En outre, je crois, monsieur le secrétaire d’État, que vous confondez création d’un statut d’auto-entrepreneur avec création d’activité. Il est clair que la mise en œuvre de votre dispositif n’entraînera pas la création d’activités supplémentaires, contrairement à ce que vous dites.
Par ailleurs, concernant la protection du consommateur, les assurances que vous nous donnez n’arrivent pas à me convaincre. Vous avez évoqué la responsabilité civile, mais, contrairement à ce qui vaut pour les entreprises de droit commun, aucune garantie décennale n’est prévue, par exemple, pour les travaux effectués par un auto-entrepreneur. Qui pourra réparer les malfaçons ou les dégâts éventuels sachant que ce dernier ne sera en général pas couvert au titre de la responsabilité civile ? Il n’est nulle part fait référence, dans le texte, aux assurances.
Enfin, concernant la formation, aucune obligation n’est prévue à cet égard pour les auto-entrepreneurs, en dépit de vos affirmations selon lesquelles les dispositions de la loi Raffarin s’appliqueront.
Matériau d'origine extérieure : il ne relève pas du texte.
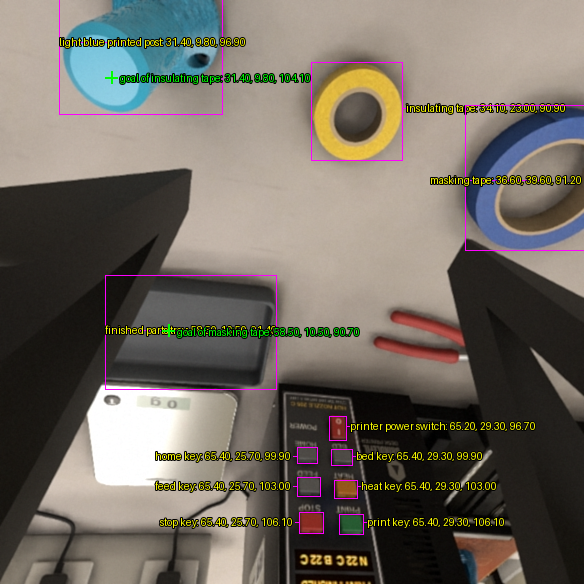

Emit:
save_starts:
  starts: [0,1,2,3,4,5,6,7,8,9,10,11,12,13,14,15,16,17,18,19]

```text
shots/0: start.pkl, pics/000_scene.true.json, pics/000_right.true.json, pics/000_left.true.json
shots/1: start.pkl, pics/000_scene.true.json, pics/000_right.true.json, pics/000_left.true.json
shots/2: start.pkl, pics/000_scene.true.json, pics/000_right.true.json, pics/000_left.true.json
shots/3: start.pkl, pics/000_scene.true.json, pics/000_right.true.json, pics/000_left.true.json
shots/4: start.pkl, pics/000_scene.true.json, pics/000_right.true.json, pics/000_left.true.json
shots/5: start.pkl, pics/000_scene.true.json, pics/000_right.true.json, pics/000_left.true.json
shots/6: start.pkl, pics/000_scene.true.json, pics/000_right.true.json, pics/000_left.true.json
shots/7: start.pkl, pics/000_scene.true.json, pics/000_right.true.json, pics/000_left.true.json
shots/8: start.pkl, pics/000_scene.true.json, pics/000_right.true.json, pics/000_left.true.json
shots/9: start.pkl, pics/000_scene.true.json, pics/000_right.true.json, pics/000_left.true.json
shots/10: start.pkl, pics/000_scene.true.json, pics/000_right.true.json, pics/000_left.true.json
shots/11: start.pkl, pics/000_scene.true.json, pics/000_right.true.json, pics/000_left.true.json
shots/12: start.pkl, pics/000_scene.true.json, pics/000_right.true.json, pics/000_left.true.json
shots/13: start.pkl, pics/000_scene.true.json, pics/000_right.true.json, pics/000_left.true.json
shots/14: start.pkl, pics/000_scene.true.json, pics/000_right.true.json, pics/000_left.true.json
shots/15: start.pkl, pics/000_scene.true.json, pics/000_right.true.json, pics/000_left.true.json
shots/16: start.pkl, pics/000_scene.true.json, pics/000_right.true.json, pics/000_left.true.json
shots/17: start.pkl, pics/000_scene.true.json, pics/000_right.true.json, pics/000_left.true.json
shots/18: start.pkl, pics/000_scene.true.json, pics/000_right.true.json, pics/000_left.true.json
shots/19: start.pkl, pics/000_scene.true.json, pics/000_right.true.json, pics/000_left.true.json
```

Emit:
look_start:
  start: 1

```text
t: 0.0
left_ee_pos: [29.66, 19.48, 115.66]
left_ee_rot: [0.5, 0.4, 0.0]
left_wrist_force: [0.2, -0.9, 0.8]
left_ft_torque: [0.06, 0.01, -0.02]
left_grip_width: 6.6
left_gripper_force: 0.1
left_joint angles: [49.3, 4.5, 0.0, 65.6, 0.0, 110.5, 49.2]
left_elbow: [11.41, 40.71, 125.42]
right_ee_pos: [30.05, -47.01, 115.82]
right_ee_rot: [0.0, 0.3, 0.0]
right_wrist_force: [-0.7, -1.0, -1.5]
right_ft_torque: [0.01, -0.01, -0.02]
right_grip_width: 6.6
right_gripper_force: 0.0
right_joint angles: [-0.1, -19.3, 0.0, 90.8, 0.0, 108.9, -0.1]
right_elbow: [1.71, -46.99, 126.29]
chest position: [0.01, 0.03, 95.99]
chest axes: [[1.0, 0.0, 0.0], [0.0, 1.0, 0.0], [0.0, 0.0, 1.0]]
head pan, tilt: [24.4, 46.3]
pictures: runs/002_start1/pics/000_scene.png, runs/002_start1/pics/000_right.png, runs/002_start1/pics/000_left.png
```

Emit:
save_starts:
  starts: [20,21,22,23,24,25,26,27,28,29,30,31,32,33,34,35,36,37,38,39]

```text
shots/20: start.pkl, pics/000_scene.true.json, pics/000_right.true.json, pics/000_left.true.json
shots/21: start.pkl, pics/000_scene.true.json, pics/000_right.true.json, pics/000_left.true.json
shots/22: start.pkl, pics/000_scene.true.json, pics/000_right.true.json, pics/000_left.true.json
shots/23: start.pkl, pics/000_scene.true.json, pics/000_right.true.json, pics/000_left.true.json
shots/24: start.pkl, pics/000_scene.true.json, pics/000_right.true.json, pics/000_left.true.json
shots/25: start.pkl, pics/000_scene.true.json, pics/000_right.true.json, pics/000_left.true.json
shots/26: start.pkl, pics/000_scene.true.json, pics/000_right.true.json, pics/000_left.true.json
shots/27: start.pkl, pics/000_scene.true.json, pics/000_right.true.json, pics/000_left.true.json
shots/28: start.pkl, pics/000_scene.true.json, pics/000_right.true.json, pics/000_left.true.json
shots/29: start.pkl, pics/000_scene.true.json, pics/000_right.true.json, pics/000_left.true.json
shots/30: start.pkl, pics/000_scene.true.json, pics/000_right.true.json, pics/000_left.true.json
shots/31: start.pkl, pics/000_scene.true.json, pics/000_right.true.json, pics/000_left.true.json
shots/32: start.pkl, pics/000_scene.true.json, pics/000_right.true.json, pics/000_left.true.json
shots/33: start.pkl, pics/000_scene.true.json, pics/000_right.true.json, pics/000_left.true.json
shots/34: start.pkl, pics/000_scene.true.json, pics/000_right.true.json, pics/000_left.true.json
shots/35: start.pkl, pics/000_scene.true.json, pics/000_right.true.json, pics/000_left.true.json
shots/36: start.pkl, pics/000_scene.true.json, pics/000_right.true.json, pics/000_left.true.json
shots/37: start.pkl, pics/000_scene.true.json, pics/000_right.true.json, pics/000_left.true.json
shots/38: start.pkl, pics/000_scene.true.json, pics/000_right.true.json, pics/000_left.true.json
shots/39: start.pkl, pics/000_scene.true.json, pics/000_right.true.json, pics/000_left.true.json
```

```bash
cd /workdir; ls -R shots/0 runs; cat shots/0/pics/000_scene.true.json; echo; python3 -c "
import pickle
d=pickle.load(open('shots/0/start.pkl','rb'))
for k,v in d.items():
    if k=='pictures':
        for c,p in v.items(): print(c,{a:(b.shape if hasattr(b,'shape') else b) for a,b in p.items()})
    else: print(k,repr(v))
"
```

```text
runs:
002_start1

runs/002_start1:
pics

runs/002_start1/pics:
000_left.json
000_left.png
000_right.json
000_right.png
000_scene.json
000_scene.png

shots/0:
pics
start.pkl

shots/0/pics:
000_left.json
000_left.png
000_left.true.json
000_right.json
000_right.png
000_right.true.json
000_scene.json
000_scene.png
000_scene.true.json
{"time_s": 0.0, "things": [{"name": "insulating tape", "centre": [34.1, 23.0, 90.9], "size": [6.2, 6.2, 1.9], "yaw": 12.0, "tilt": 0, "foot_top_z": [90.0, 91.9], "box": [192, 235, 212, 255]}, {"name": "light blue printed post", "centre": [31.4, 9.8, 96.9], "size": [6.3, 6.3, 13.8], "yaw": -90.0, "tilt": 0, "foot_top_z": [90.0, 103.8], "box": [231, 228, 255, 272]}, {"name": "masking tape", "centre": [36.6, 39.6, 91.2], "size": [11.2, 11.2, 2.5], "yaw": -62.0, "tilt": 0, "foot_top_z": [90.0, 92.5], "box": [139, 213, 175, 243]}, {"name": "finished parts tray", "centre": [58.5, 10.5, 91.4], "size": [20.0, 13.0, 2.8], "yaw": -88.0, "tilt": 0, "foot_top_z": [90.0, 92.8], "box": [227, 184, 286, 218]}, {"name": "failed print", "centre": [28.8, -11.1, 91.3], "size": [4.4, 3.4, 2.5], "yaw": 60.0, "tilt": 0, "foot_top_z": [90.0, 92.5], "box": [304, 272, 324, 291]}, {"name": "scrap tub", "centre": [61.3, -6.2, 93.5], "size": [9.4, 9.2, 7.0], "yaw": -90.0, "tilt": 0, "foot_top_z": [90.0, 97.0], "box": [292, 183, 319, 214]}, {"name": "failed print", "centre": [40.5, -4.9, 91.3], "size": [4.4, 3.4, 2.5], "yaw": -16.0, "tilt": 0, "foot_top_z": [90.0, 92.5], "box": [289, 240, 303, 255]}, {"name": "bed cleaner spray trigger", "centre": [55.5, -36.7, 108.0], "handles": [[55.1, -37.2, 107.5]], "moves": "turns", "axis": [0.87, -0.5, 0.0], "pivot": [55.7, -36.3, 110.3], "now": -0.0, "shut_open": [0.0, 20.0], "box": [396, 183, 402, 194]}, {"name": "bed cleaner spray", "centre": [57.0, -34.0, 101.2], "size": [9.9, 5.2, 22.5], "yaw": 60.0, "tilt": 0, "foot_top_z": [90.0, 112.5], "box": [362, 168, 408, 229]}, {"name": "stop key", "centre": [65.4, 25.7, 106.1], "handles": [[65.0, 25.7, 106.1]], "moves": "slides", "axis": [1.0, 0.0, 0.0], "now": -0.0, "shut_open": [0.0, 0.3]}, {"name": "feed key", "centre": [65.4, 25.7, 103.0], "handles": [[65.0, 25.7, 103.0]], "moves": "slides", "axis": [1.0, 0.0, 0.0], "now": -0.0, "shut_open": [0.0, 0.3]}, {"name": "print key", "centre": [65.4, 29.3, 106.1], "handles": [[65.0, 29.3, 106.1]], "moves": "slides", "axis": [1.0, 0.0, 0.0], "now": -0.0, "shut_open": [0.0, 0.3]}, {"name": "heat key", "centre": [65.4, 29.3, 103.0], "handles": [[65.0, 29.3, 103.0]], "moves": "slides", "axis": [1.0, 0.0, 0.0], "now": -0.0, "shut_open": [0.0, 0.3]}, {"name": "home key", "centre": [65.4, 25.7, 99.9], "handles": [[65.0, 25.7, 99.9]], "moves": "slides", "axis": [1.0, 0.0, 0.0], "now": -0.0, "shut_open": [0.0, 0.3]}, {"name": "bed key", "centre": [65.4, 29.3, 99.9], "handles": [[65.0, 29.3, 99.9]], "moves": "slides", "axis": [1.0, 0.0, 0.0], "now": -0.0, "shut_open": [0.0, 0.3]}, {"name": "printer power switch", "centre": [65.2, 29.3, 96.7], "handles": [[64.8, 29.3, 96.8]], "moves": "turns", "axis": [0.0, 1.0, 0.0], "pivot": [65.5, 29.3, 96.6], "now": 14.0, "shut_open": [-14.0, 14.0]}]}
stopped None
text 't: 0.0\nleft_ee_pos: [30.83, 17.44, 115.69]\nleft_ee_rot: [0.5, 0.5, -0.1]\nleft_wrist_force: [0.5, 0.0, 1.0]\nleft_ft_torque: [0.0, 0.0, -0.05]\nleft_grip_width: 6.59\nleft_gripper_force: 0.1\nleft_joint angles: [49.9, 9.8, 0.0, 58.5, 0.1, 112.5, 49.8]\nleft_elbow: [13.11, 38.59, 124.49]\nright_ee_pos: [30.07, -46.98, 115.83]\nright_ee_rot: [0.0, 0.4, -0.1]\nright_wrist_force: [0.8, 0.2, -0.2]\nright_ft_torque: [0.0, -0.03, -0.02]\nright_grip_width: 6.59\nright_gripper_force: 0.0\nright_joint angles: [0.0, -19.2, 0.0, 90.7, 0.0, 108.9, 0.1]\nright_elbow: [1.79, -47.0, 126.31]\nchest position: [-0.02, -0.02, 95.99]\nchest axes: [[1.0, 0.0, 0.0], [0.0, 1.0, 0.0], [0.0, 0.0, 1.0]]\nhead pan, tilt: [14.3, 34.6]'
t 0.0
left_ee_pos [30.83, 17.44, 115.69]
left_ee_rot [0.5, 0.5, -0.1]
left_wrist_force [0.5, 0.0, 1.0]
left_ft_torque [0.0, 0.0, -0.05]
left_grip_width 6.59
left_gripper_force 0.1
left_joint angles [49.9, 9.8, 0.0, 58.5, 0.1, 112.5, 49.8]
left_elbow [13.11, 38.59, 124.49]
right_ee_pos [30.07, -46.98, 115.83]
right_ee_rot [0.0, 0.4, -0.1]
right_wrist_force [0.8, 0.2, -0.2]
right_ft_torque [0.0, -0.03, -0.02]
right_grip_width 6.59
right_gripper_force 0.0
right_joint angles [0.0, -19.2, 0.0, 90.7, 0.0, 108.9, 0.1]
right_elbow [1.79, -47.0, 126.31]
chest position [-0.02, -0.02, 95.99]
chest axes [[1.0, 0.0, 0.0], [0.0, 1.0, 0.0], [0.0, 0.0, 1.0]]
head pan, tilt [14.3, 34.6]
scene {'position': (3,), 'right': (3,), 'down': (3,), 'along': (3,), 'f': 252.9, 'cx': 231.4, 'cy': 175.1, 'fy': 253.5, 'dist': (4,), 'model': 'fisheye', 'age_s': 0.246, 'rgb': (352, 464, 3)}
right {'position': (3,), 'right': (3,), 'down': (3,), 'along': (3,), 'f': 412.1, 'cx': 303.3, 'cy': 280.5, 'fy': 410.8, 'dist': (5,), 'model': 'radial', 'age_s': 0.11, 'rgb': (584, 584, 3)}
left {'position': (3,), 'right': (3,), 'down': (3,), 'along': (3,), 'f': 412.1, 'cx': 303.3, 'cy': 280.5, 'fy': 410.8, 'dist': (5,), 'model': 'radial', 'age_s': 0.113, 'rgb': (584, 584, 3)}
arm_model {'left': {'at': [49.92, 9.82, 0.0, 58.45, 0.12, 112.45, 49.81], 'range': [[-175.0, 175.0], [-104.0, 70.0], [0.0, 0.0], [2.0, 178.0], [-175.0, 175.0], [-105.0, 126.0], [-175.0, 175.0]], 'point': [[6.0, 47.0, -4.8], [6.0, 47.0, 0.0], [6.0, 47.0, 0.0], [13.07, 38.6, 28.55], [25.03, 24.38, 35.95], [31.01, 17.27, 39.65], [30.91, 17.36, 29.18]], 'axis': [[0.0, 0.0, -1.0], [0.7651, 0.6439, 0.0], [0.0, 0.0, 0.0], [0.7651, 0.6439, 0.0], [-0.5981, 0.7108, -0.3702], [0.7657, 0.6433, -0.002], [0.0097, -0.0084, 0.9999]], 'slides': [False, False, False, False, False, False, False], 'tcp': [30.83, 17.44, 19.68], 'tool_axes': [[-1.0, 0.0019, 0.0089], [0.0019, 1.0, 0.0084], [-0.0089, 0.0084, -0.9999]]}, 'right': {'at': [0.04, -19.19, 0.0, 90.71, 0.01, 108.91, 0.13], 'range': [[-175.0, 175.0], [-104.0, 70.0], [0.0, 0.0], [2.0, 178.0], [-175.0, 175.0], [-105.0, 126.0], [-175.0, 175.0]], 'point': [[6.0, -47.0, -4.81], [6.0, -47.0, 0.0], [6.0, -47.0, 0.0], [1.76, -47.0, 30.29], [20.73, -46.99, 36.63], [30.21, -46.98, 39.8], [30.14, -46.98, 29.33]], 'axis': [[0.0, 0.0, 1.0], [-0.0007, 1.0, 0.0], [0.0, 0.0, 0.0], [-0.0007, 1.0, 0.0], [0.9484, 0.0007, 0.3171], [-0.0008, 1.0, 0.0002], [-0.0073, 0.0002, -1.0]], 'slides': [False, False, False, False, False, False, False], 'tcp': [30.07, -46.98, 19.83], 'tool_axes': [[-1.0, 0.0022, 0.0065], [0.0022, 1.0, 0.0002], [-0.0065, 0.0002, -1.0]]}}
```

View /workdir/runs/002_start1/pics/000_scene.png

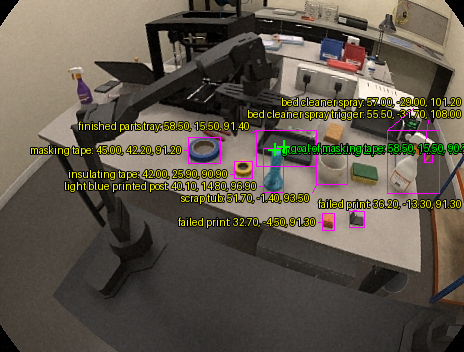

Vous souhaitez en fait créer une nouvelle concurrence pour les entreprises de droit commun. Nous demandons un scrutin public sur cet amendement.
M. Roland Courteau. Très bien !
M. le président. La parole est à M. Jean-Pierre Godefroy, pour explication de vote.
M. Jean-Pierre Godefroy. Je souscris bien sûr aux propos de mon collègue Daniel Raoul.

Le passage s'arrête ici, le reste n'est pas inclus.